Maharshi Panini Part-1 Skip to main content



Maharshi Panini Part-1

Panini (500 BC) is the greatest grammar of the Sanskrit language. He was born in Gandhara, then North West India. His grammar is called Ashtadhyayi which has eight chapters and about four thousand sutras. Panini's contribution in giving grammatical form to Sanskrit language is considered incomparable. Ashtadhyayi is not just a grammar text. It gives a complete picture of the then Indian society in various ways. Geography, social, economic, educational and political life of that time, philosophical thoughts, food, way of life, etc.

Early life:


        Panini was born in a village called Shalatur. This village was a few miles away from the confluence where the Kabul River meets the Indus. It is now called Lahur. According to his place of birth, Panini is also called Shalaturiya. And in Ashtadhyayi he himself has mentioned this name. The Chinese traveler Yuanchwang (7th century) came to Shalatur village while coming from the north-west. Panini's guru's name was Upvarsh, father's name was Panin and mother's name was Dakshi. When Panini grew up, she studied grammar in depth.

Before Panini, there were many teachers of lexicography. After reading his texts and seeing their differences, the idea came to Panini that he should organize grammar. First of all, he took the vocabulary for himself from the literature which had been expanded before Vedic Vedic Samhitas, branches, Brahmans, Aranyakas, Upanishads etc. which he has used in Ashtadhyayi. He collected and studied the material of the second Nirukta and grammar which was already there. Proof of this is also octave In, as is known from the mention of the opinions of Acharyas like Shaktayan, Shakalya, Bhardwaj, Gargya, Senak, Apishli, Ghalab and Sphotayan etc.

Ashtadhyayi has eight chapters and each chapter has four feet. The first and second chapters contain noun and definition formulas and also the regulatory cases of the interrelationship of verbs and noun words in sentences, such as atmanepada-parasmapada-prakarana for verbs, and inflection, samas, etc. for nouns. The third, fourth and fifth chapters have all kinds of suffixes. The third chapter deals with the use of suffixes in metals and the fourth and fifth chapters add suffixes to noun words. The detailed interpretation of the new noun words has been explained.
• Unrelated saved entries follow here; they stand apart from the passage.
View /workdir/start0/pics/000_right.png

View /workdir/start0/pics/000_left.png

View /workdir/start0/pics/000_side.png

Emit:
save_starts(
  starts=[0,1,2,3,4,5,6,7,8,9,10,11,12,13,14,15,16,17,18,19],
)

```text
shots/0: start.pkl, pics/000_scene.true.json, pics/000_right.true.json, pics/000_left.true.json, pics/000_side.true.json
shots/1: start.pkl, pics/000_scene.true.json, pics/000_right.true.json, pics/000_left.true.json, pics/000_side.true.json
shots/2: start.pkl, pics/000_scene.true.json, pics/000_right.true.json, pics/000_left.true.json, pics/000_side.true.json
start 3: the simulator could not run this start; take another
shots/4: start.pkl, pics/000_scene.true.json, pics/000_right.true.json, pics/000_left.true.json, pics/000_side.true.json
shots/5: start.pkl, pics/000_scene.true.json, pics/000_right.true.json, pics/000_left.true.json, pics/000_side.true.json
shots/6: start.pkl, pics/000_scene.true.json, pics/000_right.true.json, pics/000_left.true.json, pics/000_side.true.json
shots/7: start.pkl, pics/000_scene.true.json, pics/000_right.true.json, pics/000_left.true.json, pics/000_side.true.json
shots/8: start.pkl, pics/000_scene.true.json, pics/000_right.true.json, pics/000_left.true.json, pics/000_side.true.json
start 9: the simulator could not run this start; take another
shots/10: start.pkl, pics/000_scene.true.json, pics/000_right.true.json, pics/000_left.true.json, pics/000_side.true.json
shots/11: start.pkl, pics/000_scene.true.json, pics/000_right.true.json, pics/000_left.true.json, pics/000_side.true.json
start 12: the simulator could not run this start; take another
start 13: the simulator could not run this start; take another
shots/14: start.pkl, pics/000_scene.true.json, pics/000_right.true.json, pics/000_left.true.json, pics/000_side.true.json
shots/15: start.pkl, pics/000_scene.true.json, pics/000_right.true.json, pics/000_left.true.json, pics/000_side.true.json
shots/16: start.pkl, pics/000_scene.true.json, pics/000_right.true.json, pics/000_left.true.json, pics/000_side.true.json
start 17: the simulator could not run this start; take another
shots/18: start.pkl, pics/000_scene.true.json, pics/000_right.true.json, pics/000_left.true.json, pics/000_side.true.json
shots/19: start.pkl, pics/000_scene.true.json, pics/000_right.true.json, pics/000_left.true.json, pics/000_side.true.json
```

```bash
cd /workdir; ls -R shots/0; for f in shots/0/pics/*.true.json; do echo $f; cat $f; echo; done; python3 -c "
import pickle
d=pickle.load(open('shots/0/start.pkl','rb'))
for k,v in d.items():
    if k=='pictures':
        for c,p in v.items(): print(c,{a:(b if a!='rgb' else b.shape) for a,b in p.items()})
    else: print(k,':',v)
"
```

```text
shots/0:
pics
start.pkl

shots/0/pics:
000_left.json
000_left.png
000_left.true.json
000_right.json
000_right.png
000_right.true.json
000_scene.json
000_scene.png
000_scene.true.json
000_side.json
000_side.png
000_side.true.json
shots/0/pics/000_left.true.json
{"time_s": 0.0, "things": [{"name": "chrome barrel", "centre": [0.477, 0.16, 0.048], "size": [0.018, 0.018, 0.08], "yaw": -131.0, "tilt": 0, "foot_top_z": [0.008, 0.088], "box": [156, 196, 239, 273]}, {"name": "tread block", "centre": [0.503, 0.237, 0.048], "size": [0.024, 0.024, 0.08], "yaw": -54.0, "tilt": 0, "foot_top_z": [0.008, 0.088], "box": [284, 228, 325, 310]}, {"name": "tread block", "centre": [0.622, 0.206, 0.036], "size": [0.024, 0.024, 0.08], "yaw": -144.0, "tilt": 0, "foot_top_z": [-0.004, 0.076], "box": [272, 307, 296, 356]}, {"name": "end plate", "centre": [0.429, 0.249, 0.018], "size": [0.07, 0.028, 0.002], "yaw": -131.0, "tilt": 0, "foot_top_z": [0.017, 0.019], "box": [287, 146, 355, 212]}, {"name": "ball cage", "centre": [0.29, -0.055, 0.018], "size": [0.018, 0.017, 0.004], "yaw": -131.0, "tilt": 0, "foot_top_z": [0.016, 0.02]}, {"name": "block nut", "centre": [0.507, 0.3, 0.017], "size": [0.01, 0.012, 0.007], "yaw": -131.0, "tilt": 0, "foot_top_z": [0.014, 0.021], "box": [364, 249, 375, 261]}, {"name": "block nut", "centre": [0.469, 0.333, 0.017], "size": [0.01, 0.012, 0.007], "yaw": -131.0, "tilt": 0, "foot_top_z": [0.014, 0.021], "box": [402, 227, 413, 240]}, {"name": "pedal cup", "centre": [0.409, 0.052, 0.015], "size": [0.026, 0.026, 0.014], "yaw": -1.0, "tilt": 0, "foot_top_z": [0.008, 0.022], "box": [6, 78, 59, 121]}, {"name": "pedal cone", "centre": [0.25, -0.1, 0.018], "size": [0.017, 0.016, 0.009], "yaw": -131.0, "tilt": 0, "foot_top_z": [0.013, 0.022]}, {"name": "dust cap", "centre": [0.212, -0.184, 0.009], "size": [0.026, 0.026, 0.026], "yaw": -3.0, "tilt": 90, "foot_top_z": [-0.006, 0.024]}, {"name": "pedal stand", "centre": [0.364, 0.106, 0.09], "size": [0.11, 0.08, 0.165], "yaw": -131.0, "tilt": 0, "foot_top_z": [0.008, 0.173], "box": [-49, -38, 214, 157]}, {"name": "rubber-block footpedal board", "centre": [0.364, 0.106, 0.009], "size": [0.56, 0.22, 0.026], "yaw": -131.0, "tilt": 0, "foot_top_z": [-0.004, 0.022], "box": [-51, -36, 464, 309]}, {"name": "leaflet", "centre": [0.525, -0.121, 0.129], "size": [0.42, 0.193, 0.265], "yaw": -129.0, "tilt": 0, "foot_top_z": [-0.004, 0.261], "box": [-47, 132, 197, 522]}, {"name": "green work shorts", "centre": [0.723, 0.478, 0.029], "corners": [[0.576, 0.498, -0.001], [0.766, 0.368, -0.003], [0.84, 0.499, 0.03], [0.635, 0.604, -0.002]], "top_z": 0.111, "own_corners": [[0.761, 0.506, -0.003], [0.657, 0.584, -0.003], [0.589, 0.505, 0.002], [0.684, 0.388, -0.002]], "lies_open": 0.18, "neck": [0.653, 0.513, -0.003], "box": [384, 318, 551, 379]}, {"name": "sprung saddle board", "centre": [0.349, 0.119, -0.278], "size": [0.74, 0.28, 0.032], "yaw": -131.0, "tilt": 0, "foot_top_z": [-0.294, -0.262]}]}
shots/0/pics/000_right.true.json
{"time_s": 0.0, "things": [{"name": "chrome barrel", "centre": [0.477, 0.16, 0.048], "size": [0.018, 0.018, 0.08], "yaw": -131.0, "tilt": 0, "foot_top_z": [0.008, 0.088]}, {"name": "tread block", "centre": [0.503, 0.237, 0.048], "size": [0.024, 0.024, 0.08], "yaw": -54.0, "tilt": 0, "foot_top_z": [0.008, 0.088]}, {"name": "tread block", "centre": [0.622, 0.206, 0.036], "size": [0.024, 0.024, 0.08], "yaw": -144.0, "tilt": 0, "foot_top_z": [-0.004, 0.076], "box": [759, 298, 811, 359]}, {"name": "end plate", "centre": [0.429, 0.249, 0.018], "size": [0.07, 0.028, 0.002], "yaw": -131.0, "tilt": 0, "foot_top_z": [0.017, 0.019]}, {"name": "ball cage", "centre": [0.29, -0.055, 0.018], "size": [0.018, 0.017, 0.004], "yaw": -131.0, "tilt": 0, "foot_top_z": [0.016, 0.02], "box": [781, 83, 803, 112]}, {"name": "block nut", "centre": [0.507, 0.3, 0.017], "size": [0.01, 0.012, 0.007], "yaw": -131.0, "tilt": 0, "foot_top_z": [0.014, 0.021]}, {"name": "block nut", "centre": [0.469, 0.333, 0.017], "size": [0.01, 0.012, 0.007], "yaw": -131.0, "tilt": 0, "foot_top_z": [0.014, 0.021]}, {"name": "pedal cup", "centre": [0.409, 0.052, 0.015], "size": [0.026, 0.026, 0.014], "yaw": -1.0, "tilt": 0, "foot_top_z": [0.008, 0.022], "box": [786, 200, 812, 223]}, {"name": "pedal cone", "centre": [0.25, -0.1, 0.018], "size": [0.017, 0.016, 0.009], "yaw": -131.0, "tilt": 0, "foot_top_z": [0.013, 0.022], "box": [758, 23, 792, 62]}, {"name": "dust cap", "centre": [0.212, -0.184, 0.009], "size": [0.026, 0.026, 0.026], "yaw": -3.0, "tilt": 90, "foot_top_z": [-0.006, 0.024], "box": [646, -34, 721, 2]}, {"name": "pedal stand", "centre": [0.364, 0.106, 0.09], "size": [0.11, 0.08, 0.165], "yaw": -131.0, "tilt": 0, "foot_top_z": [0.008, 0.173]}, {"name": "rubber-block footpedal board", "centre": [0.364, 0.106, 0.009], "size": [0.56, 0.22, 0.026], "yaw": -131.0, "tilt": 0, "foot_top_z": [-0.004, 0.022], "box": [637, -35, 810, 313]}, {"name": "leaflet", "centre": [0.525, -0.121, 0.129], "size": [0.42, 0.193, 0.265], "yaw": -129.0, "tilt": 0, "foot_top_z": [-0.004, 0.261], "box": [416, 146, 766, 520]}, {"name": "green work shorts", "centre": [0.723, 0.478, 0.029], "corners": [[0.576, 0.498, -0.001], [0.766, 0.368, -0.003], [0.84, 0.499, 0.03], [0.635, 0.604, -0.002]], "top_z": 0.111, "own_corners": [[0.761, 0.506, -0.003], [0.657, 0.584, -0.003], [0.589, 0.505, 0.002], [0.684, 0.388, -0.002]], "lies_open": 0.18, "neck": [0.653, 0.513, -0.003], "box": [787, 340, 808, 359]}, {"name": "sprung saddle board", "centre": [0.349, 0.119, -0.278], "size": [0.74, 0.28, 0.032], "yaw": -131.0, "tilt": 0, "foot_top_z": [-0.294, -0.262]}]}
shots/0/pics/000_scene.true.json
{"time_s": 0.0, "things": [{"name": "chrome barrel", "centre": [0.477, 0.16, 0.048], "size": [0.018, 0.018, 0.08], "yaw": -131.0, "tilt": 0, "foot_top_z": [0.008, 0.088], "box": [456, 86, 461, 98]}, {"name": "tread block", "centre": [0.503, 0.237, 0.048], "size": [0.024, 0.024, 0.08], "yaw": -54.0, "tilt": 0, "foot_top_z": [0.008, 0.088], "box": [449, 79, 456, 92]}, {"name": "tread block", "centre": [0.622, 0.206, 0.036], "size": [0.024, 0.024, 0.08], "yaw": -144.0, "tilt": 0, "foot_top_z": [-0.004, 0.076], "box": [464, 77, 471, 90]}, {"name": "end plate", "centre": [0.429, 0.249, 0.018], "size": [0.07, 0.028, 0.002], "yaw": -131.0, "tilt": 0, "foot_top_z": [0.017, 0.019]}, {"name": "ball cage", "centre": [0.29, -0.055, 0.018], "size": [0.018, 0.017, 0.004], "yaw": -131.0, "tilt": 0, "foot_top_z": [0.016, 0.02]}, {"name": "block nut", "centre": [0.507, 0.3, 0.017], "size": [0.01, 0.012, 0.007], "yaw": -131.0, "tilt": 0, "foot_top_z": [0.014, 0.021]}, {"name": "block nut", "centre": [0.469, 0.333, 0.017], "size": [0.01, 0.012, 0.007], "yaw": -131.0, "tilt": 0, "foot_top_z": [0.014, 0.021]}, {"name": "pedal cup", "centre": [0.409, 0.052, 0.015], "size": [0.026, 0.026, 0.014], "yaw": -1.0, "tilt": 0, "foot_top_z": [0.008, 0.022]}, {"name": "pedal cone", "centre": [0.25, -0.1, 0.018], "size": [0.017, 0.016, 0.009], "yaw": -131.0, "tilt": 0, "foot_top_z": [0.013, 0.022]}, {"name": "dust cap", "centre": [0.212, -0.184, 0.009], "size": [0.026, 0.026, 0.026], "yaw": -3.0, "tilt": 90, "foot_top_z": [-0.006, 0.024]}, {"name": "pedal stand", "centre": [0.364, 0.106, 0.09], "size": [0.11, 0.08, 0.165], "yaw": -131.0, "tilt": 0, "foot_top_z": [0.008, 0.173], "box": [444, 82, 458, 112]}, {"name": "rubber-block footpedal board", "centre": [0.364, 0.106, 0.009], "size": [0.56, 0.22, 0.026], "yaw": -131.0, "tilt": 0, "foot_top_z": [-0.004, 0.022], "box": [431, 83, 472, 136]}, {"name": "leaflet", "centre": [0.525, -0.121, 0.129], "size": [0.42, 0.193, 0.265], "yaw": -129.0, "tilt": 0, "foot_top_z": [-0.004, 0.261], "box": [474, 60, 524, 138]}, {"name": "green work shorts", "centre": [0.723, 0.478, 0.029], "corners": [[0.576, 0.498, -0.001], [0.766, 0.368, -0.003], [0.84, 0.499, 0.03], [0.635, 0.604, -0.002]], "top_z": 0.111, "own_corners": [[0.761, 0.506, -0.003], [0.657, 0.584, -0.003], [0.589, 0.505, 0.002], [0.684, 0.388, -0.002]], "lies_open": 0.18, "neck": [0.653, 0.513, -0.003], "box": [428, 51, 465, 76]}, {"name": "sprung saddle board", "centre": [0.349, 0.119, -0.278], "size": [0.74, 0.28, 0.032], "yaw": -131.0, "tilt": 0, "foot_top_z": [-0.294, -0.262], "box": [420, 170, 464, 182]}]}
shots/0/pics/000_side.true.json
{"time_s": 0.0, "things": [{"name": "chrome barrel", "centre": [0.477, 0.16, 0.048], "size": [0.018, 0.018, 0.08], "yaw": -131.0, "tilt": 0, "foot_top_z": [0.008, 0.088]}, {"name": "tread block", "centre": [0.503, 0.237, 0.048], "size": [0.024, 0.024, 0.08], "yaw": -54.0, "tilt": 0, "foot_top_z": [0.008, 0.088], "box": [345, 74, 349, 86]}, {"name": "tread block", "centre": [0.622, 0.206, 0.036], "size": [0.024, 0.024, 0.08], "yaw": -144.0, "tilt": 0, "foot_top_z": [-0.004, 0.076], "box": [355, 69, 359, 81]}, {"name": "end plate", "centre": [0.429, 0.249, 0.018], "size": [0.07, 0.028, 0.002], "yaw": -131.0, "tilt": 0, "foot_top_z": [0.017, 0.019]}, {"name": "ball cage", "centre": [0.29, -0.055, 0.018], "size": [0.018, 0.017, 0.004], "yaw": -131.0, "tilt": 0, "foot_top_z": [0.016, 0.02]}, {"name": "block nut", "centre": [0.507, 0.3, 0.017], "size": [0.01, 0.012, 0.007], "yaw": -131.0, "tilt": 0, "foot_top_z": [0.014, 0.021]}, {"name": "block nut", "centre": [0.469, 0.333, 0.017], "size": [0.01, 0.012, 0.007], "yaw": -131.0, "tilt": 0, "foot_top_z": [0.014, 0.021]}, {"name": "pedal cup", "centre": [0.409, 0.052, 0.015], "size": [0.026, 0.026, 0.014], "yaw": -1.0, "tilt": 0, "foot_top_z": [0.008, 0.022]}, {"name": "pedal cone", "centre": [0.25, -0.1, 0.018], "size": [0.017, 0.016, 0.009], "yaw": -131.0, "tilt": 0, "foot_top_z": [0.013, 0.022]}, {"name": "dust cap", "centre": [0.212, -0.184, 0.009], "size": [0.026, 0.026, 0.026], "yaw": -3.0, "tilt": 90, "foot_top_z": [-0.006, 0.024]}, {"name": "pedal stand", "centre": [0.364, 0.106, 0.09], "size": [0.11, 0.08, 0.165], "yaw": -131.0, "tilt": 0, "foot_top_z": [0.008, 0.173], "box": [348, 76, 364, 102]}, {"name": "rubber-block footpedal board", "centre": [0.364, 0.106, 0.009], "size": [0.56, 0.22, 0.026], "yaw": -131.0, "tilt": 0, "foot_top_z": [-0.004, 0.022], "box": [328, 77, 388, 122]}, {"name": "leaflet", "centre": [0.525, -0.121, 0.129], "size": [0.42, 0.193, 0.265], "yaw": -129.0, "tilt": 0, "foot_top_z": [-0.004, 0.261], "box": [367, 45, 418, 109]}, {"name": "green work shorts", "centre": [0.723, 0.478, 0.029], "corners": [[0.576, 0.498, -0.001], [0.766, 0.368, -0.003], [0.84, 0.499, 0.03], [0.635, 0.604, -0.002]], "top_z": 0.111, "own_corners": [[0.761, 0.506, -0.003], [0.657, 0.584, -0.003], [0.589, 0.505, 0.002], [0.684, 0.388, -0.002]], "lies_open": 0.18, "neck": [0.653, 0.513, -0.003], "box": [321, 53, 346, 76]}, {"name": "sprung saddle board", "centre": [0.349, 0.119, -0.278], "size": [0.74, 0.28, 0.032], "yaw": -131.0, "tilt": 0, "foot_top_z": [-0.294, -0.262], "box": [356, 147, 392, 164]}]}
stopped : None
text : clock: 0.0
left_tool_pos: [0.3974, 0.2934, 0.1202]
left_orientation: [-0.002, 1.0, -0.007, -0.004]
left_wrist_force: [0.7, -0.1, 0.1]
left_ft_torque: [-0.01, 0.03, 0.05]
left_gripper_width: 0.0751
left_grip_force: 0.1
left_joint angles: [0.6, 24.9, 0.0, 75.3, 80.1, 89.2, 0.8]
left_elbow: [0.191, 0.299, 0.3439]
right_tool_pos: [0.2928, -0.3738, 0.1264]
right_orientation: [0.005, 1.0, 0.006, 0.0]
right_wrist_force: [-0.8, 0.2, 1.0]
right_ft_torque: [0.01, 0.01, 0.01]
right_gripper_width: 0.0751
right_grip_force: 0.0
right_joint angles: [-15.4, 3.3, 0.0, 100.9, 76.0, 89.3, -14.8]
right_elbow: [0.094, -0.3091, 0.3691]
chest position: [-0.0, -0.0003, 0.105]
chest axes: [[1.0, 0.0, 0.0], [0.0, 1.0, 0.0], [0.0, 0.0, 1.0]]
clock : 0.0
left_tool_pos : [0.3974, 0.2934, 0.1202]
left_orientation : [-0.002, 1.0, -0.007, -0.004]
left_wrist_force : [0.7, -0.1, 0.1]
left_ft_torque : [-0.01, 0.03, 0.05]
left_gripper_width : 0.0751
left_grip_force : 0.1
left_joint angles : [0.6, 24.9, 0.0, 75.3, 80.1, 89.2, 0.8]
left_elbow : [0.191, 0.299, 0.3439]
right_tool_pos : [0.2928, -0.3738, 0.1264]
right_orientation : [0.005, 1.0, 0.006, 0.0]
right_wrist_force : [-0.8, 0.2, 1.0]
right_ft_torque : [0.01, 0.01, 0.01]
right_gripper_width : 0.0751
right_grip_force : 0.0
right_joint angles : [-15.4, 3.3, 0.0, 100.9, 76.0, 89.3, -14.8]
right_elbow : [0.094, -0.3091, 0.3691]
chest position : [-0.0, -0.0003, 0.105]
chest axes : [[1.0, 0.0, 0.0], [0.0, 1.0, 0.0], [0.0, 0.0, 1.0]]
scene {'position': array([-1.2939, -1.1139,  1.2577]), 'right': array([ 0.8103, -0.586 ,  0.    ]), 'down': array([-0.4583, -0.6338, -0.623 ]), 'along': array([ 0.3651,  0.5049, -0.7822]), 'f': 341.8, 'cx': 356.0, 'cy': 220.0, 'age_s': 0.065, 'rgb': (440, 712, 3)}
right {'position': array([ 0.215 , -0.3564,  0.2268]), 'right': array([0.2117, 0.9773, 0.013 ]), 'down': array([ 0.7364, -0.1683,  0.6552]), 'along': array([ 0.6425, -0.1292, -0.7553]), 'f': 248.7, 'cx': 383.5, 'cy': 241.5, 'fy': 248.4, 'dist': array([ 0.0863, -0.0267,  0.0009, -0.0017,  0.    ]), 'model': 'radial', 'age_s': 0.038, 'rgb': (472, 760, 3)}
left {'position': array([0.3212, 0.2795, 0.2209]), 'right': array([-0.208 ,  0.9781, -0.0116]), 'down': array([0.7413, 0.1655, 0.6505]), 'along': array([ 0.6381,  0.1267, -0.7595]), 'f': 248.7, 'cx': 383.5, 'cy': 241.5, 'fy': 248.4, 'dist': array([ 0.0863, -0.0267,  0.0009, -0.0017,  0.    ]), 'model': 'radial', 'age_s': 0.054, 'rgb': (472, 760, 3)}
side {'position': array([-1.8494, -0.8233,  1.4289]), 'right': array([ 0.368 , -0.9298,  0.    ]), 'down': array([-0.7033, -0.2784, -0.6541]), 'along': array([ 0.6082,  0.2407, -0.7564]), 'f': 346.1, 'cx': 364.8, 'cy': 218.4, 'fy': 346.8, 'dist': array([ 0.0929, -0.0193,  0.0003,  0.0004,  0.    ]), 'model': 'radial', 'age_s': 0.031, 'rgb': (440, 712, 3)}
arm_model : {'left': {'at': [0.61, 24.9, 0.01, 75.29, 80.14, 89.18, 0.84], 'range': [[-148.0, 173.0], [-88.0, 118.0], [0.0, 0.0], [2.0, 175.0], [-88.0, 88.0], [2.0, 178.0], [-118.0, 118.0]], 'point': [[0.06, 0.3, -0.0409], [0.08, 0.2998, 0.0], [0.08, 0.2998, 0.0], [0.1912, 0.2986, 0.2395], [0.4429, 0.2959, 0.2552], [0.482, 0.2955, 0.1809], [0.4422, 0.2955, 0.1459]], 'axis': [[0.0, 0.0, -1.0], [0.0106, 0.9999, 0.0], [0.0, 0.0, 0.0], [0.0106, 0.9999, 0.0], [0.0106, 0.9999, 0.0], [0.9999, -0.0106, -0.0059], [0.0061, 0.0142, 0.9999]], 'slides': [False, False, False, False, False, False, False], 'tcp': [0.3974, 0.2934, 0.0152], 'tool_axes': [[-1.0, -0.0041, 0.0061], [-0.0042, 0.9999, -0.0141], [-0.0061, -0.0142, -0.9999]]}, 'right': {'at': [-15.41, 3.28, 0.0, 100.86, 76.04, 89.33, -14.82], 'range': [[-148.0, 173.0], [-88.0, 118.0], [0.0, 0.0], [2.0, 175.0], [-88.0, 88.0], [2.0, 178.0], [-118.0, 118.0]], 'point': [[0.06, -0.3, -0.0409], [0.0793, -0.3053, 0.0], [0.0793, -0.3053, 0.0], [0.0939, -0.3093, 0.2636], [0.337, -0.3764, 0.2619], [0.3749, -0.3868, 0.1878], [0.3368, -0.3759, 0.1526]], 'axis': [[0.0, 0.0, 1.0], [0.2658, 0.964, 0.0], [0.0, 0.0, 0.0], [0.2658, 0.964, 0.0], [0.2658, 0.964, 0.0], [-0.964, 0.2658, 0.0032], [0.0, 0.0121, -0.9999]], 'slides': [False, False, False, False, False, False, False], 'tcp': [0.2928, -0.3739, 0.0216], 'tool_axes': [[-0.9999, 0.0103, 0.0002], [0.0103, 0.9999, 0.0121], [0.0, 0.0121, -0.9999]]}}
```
        The meanings which these suffixes express are called instinct in the definition of grammar, like rainbow in rain will be called annual rainbow. The suffix "ek" which expresses this special meaning occurring in rain is a taddhit suffix. There are 1,190 formulas in the given case and 631 in the participle case. Thus 1,821 of Ashtadhyayi i.e. less than half of the formulas have been allocated for the legislation of participles, added suffixes.

Panini had scrutinized the Sanskrit language of his time. Based on this research, the grammar he preached not only became the regulatory scripture of the then Sanskrit language, but it also influenced the later Sanskrit compositions. Even before Panini, other teachers of grammar had tried to bind this vast Sanskrit language in rules, but Panini's scripture proved to be the foremost in all of them in terms of expansion and seriousness.

Seeing the unique grammar that Panini preached with the help of his deep insight, coordinating approach, concentration, skill, hard work and abundant material, the greatest scholars were amazed to say - 'Paniniyan Mahatsuvirchitam' - Panini's scripture is great And well-designed; His vision is very sharp; 'Shobhana Khalu Panine: Sutrasya Kriti:' His composition is very beautiful; 'Paninishabdo loke prakashte' Panini's name has spread all over the world, etc. Commentator Has addressed Panini with the adjectives Pramanbhuta Acharya, Manglik Acharya, Srhrid, Bhagwan etc.